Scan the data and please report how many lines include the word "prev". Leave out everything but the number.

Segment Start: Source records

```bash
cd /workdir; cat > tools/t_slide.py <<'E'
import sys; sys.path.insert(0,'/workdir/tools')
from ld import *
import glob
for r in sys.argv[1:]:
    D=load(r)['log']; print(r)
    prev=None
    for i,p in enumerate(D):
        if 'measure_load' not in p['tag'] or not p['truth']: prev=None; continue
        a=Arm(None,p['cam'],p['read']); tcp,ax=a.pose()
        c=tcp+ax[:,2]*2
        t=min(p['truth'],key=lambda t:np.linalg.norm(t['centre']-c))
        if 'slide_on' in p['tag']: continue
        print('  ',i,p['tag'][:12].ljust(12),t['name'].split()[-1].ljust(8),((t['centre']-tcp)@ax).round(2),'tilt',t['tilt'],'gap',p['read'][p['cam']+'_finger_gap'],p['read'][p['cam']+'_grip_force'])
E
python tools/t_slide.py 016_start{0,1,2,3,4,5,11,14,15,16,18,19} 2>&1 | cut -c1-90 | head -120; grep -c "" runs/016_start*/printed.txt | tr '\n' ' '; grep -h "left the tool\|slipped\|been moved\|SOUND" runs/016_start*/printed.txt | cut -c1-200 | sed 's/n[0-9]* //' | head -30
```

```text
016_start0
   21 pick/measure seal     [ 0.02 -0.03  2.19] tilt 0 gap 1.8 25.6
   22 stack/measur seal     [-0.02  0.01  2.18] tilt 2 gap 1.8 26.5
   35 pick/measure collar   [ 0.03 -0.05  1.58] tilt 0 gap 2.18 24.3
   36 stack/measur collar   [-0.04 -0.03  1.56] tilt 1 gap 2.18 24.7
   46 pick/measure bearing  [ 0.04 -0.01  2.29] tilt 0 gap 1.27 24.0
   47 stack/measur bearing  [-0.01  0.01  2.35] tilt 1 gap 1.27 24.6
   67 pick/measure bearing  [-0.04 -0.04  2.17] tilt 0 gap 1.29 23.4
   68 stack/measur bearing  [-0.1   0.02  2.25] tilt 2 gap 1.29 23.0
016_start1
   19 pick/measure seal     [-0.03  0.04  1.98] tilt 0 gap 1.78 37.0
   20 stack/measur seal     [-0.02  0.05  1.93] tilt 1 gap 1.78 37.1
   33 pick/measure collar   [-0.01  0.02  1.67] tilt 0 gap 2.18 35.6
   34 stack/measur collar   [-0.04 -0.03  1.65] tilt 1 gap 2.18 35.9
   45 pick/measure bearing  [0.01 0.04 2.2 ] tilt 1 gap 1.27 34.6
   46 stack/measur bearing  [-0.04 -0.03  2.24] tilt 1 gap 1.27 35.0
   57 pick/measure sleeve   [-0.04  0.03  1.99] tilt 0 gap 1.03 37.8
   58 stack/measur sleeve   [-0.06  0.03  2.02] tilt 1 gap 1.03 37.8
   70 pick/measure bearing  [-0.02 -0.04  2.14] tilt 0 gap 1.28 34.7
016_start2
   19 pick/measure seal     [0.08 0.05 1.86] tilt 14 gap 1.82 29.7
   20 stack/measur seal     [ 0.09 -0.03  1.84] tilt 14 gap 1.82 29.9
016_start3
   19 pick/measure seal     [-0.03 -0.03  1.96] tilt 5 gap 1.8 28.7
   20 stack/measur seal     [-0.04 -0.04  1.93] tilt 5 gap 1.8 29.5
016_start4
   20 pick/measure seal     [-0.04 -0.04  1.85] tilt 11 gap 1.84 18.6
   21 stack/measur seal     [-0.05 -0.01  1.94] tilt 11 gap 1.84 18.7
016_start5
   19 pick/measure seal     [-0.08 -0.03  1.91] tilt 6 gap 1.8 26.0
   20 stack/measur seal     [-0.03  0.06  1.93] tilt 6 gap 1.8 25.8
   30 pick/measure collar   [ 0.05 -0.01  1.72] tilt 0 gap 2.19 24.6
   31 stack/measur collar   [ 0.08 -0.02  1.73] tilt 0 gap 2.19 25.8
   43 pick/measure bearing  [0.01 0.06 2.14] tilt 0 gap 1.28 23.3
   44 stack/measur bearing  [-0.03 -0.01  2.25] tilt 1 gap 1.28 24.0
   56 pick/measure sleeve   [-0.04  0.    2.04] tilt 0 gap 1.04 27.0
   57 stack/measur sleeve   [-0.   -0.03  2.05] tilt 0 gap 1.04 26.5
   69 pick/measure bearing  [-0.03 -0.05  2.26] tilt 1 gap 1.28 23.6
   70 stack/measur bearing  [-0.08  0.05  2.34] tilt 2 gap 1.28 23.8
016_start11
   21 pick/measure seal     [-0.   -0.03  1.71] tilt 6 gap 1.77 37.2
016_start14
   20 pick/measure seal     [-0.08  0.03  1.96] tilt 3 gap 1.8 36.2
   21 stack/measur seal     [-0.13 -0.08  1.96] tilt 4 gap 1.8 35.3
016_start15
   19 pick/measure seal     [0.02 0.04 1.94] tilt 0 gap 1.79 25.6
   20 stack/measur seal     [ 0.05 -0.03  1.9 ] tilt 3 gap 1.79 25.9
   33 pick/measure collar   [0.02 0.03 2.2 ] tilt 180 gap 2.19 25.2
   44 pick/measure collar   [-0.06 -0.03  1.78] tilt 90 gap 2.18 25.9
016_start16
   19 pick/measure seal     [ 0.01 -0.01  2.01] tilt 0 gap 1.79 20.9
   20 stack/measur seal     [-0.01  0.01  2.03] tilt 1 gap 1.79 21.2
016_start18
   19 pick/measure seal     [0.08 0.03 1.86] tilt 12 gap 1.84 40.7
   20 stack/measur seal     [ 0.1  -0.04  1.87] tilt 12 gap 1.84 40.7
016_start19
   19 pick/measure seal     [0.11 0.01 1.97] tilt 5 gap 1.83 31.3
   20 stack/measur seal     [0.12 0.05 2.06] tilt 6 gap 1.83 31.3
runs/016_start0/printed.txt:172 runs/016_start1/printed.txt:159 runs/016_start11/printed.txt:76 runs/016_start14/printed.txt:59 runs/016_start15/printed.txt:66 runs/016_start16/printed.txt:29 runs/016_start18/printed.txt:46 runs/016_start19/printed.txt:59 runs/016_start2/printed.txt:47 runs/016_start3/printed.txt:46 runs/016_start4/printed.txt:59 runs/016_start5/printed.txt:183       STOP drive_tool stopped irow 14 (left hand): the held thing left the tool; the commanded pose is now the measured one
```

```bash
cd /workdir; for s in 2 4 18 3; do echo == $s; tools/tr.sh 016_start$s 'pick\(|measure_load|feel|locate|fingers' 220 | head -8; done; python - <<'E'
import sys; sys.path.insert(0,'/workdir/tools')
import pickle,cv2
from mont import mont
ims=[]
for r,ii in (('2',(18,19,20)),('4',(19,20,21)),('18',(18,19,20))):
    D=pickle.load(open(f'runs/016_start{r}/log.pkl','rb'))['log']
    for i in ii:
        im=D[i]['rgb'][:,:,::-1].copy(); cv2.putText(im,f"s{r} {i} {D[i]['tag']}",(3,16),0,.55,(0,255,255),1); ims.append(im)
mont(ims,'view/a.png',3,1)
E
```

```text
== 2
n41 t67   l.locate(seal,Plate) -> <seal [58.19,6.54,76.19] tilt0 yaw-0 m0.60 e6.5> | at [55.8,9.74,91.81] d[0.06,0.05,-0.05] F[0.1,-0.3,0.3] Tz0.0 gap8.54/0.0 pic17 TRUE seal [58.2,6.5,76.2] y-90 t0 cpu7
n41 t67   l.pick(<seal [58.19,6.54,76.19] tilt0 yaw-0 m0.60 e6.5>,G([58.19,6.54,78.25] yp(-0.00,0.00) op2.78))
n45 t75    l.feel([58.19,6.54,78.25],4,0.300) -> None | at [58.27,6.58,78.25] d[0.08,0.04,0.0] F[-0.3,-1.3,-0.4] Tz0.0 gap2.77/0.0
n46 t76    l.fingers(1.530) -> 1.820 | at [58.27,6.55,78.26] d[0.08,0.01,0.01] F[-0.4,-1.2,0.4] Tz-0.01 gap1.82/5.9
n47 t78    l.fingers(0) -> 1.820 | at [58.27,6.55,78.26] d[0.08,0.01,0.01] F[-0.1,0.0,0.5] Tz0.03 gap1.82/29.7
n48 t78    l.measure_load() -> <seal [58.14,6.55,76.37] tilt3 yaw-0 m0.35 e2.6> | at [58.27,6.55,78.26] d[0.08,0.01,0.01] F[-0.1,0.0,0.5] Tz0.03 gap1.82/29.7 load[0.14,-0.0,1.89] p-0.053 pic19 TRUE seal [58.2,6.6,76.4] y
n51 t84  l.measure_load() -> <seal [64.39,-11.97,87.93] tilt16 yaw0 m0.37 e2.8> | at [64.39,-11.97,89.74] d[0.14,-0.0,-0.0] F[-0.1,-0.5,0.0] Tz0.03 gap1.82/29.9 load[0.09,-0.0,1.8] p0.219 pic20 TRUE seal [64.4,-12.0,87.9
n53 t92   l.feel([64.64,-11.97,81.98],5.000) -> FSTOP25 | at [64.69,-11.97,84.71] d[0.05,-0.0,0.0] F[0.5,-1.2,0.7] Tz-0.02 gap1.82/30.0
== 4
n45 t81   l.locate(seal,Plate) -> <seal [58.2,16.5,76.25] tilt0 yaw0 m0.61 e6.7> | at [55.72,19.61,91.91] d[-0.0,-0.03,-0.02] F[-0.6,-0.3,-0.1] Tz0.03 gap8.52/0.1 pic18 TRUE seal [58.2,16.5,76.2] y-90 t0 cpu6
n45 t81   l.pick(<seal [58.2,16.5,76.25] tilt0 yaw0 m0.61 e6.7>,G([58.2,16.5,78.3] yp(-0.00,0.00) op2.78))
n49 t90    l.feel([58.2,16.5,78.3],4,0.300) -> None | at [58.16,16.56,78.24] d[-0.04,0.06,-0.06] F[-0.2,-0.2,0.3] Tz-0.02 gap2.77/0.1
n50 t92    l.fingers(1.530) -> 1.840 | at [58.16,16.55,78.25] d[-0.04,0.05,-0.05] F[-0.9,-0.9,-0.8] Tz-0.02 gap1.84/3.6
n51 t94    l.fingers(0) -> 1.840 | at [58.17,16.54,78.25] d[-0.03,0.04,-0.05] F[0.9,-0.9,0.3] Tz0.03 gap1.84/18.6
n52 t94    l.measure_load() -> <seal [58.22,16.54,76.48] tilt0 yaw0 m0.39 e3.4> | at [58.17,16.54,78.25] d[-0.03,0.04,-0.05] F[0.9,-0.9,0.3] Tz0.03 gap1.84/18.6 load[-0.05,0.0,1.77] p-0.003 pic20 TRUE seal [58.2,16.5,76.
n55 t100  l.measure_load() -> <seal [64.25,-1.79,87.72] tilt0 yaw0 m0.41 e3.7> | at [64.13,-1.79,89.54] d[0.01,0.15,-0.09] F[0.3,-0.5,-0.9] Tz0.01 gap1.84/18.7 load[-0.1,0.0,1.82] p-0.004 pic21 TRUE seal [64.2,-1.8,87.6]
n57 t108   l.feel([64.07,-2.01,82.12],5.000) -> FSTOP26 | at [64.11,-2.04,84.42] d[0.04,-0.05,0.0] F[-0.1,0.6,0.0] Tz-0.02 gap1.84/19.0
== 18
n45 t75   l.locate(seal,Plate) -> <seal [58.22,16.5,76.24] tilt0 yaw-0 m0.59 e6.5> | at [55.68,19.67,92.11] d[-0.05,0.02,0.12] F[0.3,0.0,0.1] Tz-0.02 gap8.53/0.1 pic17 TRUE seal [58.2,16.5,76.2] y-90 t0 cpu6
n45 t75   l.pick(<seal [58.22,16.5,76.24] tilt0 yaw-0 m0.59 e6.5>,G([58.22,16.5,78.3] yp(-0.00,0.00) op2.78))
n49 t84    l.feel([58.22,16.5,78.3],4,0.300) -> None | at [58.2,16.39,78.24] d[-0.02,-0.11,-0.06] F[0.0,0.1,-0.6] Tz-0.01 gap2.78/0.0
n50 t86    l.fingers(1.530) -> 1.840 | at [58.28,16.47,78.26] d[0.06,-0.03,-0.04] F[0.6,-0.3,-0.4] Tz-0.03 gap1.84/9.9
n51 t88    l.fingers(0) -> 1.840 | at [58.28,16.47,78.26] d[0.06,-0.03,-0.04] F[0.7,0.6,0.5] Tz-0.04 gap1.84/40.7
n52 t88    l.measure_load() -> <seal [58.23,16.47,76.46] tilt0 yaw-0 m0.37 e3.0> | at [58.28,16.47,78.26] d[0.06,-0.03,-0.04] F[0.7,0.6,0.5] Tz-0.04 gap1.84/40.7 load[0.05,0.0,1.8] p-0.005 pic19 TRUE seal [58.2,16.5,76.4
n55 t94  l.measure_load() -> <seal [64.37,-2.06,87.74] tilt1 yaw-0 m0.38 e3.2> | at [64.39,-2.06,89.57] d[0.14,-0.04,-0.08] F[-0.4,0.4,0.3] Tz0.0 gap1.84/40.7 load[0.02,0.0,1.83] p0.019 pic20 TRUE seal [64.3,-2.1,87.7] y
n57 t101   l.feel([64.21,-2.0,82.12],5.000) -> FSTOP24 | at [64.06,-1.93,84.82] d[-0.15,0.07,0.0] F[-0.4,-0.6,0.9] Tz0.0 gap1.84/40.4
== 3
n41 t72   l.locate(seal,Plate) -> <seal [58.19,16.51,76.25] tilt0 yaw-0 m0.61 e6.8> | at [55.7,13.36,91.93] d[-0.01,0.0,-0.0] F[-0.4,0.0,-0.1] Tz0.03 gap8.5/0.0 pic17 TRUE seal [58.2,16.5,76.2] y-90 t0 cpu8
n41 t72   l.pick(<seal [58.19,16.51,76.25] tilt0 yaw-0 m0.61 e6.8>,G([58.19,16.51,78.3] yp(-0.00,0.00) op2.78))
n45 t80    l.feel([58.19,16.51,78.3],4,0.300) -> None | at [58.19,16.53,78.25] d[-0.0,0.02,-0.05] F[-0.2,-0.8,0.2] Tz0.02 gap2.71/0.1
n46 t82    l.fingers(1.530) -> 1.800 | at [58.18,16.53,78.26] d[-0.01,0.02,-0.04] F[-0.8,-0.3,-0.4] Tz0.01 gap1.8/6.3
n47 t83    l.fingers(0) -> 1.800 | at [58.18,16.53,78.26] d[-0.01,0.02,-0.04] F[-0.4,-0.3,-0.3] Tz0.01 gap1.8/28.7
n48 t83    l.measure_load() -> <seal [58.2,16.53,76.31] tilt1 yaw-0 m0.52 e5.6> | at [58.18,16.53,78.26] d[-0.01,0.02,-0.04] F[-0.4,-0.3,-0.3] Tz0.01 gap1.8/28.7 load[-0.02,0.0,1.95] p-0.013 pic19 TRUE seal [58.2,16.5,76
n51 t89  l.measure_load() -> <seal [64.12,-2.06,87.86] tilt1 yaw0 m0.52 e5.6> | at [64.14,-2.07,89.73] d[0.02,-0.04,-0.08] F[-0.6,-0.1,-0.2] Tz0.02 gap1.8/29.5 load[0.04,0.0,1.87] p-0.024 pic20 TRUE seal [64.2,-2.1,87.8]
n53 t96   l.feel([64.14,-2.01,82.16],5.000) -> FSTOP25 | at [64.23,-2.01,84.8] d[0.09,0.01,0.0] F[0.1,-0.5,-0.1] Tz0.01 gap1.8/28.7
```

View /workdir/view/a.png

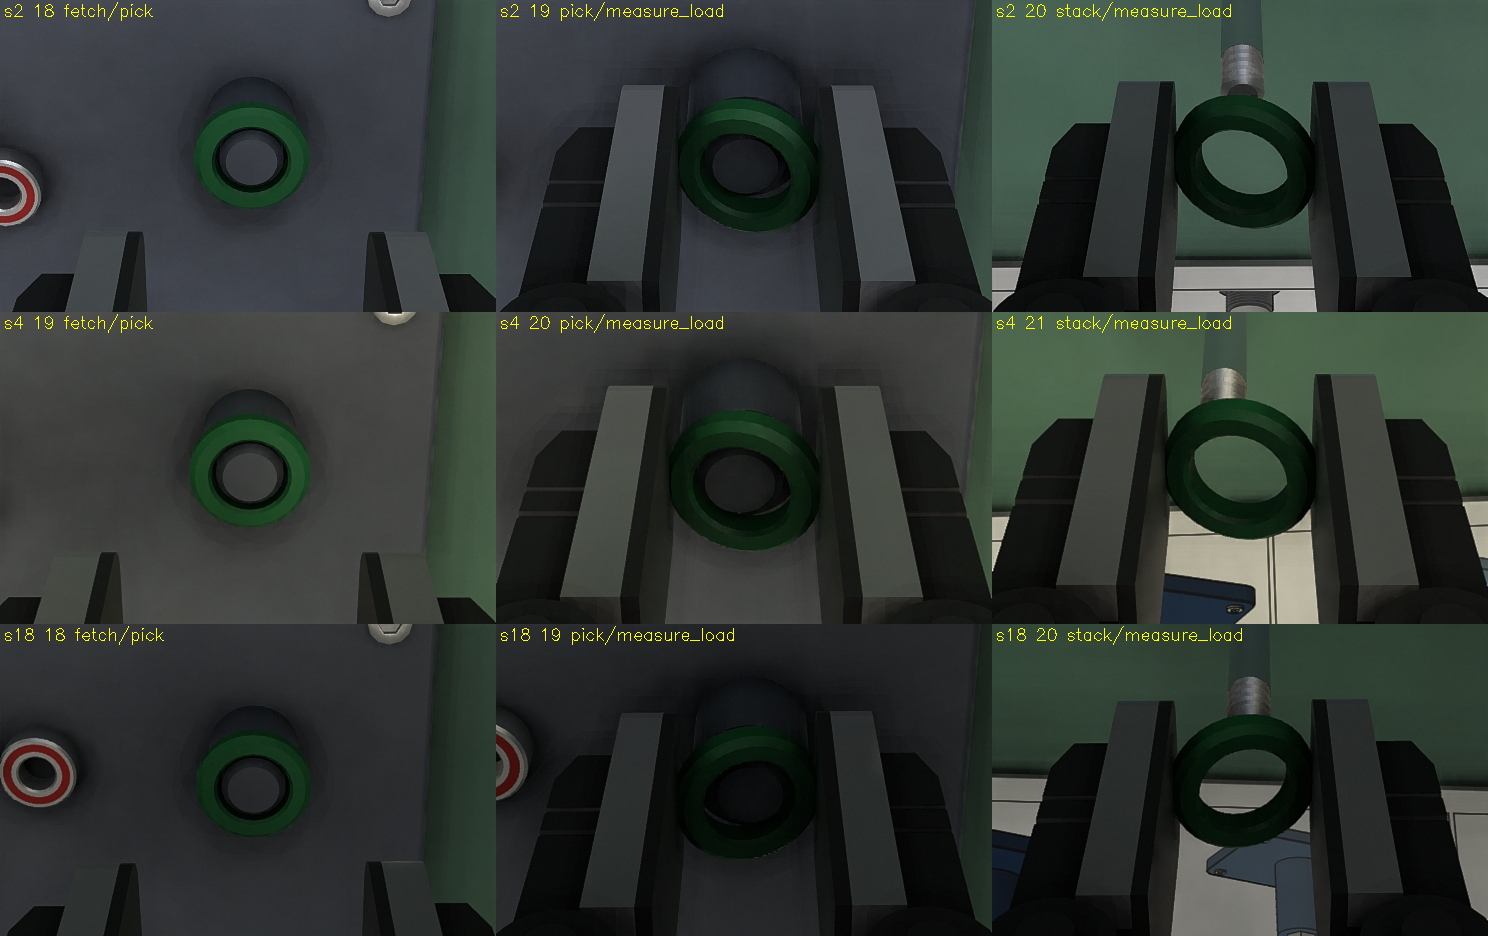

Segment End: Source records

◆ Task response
2